At this point, if your goal is to choose what to believe about the world, then you wait until $$P(A)$$ is overwhelmingly higher than $$P(B)$$, and then you declare “$$P(A)$$ is higher by a lot, so I believe that”, and you’re fine. Human belief only requires getting an obvious theory. But if you’re actually trying to make money (or maximize any numeric quantity) with your theories, then you don’t operate on the assumption that the most likely theory is true; you pick the strategy which maximizes $$\bb{E}[Q]$$. It’s entirely possible that you may believe $$P(A)$$ to be vastly greater than $$P(B)$$, but the returns on $$B$$ are so high that betting on it is still worth it. And in this case priors might matter, because if you pick them wrong you’ll pick strategies suboptimally.

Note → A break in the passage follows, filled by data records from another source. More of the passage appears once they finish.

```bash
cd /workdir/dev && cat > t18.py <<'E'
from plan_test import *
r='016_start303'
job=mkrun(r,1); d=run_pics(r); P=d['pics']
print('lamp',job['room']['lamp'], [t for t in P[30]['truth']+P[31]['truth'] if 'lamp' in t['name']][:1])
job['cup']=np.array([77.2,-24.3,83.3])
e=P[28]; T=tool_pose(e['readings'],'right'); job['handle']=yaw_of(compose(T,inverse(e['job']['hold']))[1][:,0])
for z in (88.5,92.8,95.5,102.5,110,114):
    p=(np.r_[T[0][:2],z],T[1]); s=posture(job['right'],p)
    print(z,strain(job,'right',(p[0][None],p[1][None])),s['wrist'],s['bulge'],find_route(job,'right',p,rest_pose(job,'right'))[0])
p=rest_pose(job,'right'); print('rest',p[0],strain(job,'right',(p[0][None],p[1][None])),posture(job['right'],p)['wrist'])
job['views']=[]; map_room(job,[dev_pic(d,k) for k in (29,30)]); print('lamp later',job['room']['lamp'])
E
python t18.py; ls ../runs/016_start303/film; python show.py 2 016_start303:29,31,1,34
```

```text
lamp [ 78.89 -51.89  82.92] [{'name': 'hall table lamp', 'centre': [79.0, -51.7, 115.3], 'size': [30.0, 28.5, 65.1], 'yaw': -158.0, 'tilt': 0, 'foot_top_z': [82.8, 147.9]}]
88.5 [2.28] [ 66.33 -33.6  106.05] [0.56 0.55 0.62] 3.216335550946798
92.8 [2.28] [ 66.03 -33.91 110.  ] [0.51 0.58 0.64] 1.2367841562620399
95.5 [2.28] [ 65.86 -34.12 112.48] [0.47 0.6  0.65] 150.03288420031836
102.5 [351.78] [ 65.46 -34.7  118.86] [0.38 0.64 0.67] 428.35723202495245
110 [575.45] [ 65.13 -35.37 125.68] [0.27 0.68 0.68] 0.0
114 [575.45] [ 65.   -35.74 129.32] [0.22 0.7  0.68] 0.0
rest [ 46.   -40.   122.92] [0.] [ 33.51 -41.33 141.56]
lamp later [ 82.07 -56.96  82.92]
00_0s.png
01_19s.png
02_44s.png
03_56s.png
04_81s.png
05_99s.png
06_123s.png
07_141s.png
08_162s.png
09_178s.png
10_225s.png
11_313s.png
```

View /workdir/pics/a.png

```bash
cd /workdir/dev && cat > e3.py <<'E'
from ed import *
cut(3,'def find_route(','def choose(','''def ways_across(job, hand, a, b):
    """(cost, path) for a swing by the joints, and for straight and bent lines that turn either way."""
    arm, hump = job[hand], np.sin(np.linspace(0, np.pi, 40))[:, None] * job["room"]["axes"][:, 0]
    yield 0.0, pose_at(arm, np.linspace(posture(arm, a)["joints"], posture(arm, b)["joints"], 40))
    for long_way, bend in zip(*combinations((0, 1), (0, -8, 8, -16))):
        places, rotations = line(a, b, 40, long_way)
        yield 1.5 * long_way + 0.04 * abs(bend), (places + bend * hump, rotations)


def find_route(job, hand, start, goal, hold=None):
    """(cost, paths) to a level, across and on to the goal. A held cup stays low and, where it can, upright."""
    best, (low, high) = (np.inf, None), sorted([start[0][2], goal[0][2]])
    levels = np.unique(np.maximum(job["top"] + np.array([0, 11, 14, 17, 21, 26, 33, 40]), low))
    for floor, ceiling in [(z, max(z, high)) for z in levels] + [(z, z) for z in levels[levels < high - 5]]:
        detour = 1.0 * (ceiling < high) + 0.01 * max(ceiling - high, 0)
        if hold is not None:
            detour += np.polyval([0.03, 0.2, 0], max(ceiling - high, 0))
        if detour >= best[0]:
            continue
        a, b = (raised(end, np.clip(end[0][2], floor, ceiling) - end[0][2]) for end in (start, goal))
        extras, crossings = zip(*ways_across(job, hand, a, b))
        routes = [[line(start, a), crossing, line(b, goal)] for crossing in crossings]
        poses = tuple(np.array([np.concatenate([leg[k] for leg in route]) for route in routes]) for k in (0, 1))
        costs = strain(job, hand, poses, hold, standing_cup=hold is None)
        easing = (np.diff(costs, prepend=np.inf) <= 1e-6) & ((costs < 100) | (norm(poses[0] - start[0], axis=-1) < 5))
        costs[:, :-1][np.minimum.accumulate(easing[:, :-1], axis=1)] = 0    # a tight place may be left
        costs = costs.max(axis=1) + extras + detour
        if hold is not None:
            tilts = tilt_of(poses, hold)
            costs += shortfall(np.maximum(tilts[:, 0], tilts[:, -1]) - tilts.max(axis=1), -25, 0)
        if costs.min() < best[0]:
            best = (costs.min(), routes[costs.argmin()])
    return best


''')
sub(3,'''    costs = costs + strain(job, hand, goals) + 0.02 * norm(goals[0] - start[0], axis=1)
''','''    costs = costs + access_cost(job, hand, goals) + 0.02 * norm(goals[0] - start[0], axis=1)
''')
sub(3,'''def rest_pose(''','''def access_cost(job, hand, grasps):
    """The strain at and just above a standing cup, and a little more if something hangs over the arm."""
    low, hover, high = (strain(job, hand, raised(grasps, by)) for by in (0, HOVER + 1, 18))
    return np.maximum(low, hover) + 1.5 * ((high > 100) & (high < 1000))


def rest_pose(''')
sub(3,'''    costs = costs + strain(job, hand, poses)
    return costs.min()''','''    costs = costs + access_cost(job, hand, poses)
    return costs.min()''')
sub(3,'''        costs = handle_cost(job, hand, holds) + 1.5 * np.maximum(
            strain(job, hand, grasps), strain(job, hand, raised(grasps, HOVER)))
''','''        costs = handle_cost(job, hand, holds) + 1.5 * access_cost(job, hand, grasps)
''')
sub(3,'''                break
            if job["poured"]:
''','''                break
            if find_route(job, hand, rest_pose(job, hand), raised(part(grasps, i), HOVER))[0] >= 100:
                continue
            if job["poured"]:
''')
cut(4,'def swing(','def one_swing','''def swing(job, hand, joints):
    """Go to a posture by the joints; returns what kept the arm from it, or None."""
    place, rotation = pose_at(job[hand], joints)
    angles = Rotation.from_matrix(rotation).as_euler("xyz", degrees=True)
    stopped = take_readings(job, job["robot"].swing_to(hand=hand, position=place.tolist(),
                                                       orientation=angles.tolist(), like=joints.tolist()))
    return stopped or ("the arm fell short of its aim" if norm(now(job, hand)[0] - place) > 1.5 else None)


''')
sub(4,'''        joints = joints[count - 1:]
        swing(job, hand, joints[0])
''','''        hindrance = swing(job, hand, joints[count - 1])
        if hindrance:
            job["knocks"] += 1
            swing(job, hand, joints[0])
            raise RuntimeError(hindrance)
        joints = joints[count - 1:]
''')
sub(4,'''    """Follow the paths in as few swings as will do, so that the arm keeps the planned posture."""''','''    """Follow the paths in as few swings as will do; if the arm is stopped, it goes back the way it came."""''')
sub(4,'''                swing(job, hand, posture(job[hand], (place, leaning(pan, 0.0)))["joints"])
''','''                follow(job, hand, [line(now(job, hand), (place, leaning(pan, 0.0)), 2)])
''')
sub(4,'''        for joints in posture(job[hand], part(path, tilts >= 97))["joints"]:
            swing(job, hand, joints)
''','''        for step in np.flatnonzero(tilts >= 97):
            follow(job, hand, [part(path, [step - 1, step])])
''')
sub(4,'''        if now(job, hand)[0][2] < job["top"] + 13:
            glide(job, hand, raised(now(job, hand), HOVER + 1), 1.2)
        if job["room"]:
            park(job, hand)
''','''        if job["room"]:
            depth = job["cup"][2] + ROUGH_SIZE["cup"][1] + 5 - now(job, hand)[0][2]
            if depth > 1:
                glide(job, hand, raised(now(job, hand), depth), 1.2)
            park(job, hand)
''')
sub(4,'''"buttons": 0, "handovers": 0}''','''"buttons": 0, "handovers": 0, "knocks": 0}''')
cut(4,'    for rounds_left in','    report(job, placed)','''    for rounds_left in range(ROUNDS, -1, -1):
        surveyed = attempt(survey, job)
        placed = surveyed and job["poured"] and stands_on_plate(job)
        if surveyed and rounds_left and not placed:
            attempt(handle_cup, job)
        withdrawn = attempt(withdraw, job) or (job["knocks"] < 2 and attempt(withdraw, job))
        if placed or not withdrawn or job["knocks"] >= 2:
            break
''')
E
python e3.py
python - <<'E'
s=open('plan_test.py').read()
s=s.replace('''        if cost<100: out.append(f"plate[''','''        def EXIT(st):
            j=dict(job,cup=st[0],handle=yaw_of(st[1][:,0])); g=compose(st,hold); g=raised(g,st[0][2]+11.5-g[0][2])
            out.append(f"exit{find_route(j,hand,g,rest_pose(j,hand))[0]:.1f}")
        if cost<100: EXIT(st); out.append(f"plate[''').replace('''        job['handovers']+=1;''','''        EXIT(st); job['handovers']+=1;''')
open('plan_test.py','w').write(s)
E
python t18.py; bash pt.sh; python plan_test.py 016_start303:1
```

(Note that in practice, if you, as a human, come to accept theory $$A$$, you might not want to pick a strategy around $$B$$, because you’re also optimizing to minimize embarrassment and be risk-averse, maybe, and taking big risks on something you don’t believe in can be socially wrong even if it is mathematically optimal.)

So how do you pick a prior distribution?

Well, if you know things about what it should be, you estimate it from that. If you don’t, you can try to come up with what’s called an uninformative prior – a prior which expresses what little objective information you have, like “the value is positive”. Fortunately of the rules of probability still apply, so we can use facts like:

1. $$P(A \cap B) \leq P(A)$$: your prior for any composite result should be strictly less than your prior for its components
2. The central limit theorem: if $$A$$ is the sum or average of many values, the result should be normally distributed, even if constituent values aren’t
3. $$0 < P(A) < 1$$: Cromwell’s Rule: nothing can have probabilities $$0$$ or $$1$$
• This can be relaxed sometimes for definitional statements. If you’re trying to assign probabilities to propositions, then the logical entailment of a premise has $$P=1$$ given the premise. For instance $$P(2+2=4)$$ may be said to have probability $$1$$.
• And if you protest that “what if you’re computing things wrong!” then maybe stop trying to optimize probabilities anyway. Otherwise it gets really complicated.
4. Arguments from symmetry: if two states are identical up to relabeling, they should have the same probability. More generally, the prior distribution should reflect the underlying symmetry group of the system in question.
• Special case: argument from indifference. If we have $$N$$ states and there’s no reason to prefer one over the other, they should each have prior probability $$\frac{1}{N}$$.

Finally if none of these works, there is one “correct” – but theoretically uncomputable – way to do it, which is called Solomonoff Induction, and amounts to a mathematical formulation of Occam’s Razor.

Heuristically:

Simpler theories are more likely than complicated ones

Algorithmic complexity theory promises us that the concept of a theory being ‘simple’ is not a feature of what language you write it down in, but it’s somehow not actually possible to tell given a theory how complex it is. Whatever. Point is, you order theories by complexity and prefer simpler ones, and that is the most natural prior you can get.

1. Well, technically it usually captures that the observed data is $$\geq E$$, so it measures the probability of $$E$$ or a more extreme event than $$E$$, given $$H$$. But for our purposes let’s just let $$E$$ refer to whatever it needs to; it won’t matter.